The core of the issue is still the university tuition rates, and universities involved are usually not privatized. These public institutions have become profit centers, benefiting from the captive audience of young career seekers, and cranking up administration overhead costs in their budgets to absorb the increased amounts of loan money available to prospective students.

Loans are always hardball business, and student loans are no different (although this case is clearly false advertising). The fact that the government sought to get more university degrees into the hands of citizens by increasing loan availability and size is the short-sighted idiocy that helped bootstrap this mess.


It's a vicious cycle imo. (cheap money -> higher tuition -> political pressure for more cheaper money -> ...)


I believe this is because public universities have lost corresponding amounts of public funding, that they've had to make it up on tuition.

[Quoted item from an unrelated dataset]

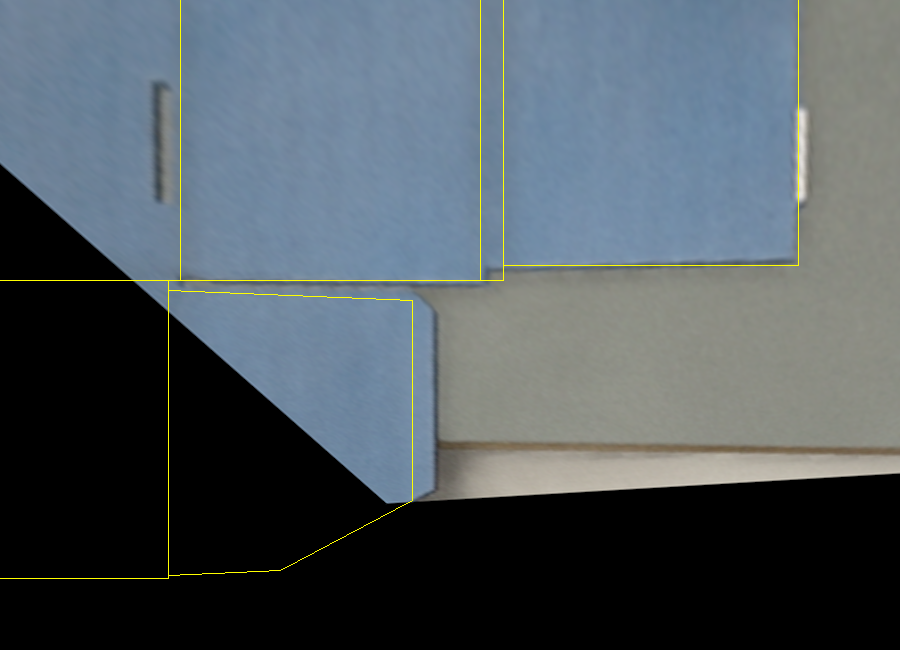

Withholding information is not playing hardball, that position is just stupid. So you're saying banks should be able to lie and mislead people, with no consequences or regulation?

Do you not remember 2008?


why not "free, open access, and delivered wwithout wasteful expense"?


I believe that school loans should only be allowed for jobs. If you love art and are interested in "under water basket weaving" as a degree that is great, but it won't pay the bills and so you should save your money to pay for it. When you decide to become a medical doctor, it is understood your eventually worth will pay off reasonable loans.

My solution: student loans may be discharged in bankruptcy, but your school records are discharged too. Thus if you get an expensive degree that won't pay off the loan just give up the degree and credits. Doctors will not do this because their pay.

Note that loan companies now have incentive to ensure you graduate and get a job. Getting Ds in a few classes: they will cut you off now rather than try to see if you can turn it around. Maybe you can find the money to pay for your next semester one your own and improve your grade, and if you do this long enough they might change their mind and give you loans to finish.

The only angle I'm still working out is if someone finishes a degree, declares bankruptcy, and then goes back to the same degree (elsewhere) - they don't have the credits but they presumably know the material and can easily pass all the classes the second time around with a better grade.


Allow borrowers to default on student loans. Then banks can charge an appropriate interest rate for the credit risk of the borrower, based on pursued major (among other things).


Very few students would qualify. Most of them have no credit history and little to no income. If it were easy to default, the entire system would collapse.

Obviously the impossibility of defaulting and the ease of getting loans feeds the problem, but what you are proposing would destroy the system rather than fix it.


Very few students in worthless degree would qualify. Engineering and medical degrees would do much better because good students would not default as the degree is part of what drives their job.


It seems that could open banks to more liability:

- If they encourage a path via low-rate loans in a field that tanks

- If they prevent a path via high-rate loan that turns out to be much more lucrative than the one they encouraged.


Are there any policies in place that prohibit discrimination of borrowers based on the major pursued?


That's so crazy, it might just work...


> The only angle I'm still working out is if someone finishes a degree, declares bankruptcy, and then goes back to the same degree (elsewhere) - they don't have the credits but they presumably know the material and can easily pass all the classes the second time around with a better grade.

Is that a problem, though? Presumably they still have to pay for the degree the second time around. And if they don't (say, a free community college), then sure, they're getting something "easier", but they still have to spend the time to get it, and they're getting a degree from a low-ranked college vs. the (for example) elite university they went through the first time.